Why in the blue hell Trent Cull is
— Johl21 (@johal_21) May 19, 2019
It’s a very complicated situation with a lot of moving parts. Overall, the fanbase seems united in their distaste for Cull, but he has his fair share of supporters in hockey circles. Personally, I’m as skeptical as you are, but the fact that enough smart people are willing to stick their necks out for him is enough to give me pause.

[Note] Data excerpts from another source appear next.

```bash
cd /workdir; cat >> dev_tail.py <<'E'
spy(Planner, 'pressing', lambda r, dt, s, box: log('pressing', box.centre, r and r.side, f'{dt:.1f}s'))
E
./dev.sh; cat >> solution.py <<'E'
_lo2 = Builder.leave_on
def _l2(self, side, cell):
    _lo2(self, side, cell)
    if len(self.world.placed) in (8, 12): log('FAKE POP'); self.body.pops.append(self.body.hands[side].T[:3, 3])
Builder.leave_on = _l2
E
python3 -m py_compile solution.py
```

The truth is that this is really the first year the Comets really had a high volume of talented young prospects in their lineup. Obviously Lind, Gadjovich, and co. all had disappointing seasons but it’s possible that some fans may be putting the cart before the horse in this instance. I like a lot of the prospects the Canucks had in Utica, but they were by no means can’t-miss players, and one has to consider the possibility that the issue goes beyond coaching. Cull was given the unenviable task of trying to find spots for six rookie wingers to fill eight spots.
Overall, my sense is that the Canucks are a bit behind the rest of the league when it comes to adapting to changes in player development. Many complaints people have had this year about Cull are very similar to concerns I had about Travis Green a few years ago, and I happen to think Green is at the very least a decent coach at the NHL level.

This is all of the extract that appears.